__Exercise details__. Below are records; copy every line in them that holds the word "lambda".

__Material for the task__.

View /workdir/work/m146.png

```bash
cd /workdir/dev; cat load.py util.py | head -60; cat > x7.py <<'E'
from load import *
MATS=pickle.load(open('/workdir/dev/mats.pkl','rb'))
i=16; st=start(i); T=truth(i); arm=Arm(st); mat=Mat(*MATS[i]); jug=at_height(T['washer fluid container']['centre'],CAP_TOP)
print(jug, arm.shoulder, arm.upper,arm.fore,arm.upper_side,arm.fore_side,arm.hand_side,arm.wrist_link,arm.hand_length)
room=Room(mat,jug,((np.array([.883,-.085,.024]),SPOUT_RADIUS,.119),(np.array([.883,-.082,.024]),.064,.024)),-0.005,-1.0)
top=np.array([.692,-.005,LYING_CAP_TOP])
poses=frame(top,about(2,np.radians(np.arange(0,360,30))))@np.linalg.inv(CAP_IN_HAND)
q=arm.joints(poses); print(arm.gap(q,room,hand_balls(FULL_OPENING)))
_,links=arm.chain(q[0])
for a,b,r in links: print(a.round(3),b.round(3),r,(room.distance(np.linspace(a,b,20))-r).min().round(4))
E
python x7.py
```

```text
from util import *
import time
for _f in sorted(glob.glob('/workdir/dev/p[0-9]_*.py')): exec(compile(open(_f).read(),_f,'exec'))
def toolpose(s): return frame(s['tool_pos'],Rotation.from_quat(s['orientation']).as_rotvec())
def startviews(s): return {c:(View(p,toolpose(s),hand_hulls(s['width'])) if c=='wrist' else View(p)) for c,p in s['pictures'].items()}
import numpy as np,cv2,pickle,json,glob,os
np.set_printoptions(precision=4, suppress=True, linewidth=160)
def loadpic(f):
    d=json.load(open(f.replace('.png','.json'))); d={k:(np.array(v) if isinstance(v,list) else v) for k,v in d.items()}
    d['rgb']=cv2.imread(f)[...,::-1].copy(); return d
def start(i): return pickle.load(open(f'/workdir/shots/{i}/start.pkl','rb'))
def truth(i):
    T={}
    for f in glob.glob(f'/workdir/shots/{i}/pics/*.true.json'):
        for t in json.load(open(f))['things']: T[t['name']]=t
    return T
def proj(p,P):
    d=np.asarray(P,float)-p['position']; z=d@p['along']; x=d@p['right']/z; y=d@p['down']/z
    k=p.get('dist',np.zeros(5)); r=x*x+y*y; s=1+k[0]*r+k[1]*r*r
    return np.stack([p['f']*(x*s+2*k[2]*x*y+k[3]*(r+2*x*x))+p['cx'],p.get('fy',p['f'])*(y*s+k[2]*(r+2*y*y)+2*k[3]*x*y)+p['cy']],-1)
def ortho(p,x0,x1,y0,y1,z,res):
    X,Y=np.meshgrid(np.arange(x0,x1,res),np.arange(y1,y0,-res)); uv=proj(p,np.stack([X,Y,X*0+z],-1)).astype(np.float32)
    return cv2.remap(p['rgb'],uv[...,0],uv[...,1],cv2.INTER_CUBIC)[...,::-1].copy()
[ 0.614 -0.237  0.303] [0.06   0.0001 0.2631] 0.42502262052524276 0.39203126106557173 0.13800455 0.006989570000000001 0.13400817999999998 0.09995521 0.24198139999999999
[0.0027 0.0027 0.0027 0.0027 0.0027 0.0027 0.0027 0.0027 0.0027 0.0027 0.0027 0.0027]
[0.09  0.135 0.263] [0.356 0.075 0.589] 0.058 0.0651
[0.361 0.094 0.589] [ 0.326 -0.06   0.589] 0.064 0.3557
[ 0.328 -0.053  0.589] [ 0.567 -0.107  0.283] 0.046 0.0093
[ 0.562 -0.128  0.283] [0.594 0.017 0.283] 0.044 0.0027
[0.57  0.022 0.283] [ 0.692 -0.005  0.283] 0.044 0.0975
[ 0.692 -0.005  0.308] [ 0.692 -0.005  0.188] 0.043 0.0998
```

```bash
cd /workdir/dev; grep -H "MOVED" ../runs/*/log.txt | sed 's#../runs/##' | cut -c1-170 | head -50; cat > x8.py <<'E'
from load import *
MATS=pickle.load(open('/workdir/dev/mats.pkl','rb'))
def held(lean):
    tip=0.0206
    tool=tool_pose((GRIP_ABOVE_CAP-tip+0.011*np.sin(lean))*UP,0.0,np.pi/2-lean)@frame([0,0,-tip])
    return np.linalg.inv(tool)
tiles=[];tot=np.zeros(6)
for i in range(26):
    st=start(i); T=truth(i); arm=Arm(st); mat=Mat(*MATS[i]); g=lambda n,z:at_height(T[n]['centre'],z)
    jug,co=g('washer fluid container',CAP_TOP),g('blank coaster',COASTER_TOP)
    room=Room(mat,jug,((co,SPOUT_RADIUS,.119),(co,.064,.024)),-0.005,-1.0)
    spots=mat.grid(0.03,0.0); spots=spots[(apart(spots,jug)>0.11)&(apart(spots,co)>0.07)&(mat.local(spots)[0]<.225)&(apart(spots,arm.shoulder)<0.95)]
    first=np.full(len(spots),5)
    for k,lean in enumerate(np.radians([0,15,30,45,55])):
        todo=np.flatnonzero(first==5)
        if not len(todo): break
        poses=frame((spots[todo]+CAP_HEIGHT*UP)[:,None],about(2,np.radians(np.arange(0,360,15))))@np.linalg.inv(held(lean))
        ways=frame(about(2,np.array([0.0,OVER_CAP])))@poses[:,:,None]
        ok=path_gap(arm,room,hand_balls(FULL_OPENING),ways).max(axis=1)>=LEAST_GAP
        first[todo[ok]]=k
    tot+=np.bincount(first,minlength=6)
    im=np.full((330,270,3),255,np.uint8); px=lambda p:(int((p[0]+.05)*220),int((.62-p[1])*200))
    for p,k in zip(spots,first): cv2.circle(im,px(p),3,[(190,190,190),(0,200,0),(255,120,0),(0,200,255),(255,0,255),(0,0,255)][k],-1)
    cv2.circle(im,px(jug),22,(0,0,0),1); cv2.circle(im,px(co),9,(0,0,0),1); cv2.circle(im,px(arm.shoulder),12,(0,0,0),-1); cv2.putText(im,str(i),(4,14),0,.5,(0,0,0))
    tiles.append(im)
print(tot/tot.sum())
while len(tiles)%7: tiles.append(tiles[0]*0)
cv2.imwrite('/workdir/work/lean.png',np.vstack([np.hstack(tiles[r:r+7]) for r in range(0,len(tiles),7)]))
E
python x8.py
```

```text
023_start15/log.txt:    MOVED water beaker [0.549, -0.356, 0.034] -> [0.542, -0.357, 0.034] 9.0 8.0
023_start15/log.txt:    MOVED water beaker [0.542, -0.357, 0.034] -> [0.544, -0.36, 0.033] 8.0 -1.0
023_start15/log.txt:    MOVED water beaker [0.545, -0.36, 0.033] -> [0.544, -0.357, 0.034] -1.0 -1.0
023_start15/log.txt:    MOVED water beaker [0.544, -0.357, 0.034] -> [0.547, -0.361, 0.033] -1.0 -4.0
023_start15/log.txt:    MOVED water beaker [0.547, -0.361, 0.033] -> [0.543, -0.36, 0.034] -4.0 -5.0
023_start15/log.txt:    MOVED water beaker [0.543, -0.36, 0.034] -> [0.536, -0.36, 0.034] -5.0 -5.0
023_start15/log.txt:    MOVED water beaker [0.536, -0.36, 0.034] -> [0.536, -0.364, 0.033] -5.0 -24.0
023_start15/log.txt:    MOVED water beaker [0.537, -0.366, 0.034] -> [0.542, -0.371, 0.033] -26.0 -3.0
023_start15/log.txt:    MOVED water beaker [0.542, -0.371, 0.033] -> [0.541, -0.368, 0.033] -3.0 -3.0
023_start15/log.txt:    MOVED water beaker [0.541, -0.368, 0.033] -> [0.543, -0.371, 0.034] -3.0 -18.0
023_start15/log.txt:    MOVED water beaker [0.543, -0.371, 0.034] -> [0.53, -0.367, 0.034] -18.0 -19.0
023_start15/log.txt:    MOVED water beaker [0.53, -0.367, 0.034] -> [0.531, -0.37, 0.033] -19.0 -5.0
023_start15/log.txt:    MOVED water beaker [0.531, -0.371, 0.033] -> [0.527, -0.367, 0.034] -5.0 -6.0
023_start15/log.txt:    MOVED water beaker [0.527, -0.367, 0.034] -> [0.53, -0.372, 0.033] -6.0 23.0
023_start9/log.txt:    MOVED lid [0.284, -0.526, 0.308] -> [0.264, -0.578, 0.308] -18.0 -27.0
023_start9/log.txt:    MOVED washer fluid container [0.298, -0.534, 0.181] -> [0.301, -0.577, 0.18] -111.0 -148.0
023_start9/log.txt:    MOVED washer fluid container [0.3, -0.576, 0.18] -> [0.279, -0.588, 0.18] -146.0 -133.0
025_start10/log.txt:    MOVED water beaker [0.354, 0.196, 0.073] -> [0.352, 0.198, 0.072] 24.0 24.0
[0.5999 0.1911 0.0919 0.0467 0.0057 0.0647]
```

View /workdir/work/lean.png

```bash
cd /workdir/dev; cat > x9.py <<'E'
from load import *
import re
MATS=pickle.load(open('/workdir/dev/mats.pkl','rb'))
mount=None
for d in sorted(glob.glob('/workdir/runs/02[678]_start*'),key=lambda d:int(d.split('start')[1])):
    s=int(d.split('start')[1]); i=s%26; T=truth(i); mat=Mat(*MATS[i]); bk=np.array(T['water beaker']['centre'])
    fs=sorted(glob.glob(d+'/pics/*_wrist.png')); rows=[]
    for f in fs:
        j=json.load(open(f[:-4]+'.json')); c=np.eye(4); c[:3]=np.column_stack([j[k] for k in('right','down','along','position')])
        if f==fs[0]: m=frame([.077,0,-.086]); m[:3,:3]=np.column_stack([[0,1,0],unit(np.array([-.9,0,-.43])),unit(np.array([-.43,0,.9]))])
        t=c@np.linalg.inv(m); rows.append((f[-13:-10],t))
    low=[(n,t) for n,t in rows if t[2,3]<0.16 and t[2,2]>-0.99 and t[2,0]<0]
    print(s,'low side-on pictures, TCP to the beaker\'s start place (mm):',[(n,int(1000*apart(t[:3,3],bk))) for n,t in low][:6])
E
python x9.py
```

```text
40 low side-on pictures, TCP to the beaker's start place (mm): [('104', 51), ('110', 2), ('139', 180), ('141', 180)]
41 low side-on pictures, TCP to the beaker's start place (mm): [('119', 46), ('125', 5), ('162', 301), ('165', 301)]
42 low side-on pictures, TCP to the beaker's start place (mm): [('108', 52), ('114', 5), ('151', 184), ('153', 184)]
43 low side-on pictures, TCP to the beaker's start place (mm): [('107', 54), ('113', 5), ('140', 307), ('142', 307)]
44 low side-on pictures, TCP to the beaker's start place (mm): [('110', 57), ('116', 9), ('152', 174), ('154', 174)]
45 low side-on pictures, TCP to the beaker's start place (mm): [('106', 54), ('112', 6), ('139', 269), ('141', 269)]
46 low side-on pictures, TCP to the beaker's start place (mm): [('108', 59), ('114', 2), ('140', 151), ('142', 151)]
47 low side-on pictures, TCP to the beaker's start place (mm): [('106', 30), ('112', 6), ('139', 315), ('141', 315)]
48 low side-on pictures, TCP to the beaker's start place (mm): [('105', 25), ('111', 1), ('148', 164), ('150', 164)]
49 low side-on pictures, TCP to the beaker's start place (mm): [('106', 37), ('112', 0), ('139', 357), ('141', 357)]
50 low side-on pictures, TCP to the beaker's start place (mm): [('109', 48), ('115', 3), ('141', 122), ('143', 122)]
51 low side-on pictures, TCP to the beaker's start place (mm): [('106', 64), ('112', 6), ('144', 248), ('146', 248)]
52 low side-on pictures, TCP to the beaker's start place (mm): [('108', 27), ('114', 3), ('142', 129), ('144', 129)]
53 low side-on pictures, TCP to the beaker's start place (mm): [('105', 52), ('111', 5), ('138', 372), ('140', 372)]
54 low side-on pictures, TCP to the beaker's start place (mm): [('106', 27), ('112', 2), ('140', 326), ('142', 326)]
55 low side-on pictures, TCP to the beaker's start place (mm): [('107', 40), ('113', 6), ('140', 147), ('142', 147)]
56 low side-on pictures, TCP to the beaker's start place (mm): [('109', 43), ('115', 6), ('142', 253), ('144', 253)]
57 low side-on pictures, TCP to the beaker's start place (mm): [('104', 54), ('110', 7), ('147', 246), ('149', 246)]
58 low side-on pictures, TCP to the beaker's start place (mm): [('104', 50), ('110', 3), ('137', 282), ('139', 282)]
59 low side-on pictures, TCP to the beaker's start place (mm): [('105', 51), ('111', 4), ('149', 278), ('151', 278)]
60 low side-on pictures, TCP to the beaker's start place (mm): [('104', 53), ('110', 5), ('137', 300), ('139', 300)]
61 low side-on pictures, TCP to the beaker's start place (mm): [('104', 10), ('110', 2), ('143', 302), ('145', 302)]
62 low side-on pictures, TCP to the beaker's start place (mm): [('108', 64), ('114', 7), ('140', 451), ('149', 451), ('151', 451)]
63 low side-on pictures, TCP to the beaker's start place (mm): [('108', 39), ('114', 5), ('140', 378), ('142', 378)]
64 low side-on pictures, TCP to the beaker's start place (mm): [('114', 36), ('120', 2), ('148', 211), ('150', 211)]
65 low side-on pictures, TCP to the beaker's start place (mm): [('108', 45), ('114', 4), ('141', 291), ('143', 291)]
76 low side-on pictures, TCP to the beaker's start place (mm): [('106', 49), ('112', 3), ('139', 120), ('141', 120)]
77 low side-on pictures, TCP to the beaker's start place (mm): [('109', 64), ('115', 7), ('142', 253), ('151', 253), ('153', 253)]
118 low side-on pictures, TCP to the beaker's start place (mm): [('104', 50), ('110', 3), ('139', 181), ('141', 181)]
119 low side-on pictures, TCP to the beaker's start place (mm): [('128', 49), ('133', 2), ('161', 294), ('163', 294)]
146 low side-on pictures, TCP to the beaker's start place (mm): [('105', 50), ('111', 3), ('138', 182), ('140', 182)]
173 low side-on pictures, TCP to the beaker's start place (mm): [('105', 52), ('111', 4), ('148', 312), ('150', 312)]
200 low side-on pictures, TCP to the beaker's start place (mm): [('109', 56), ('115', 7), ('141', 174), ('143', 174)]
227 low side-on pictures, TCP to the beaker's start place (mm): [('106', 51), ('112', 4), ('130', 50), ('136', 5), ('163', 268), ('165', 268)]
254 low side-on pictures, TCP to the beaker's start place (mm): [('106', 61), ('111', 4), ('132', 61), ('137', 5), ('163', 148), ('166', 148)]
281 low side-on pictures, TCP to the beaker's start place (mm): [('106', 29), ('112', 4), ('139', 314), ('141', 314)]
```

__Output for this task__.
    st=start(i); T=truth(i); arm=Arm(st); mat=Mat(*MATS[i]); g=lambda n,z:at_height(T[n]['centre'],z)
    im=np.full((330,270,3),255,np.uint8); px=lambda p:(int((p[0]+.05)*220),int((.62-p[1])*200))
for d in sorted(glob.glob('/workdir/runs/02[678]_start*'),key=lambda d:int(d.split('start')[1])):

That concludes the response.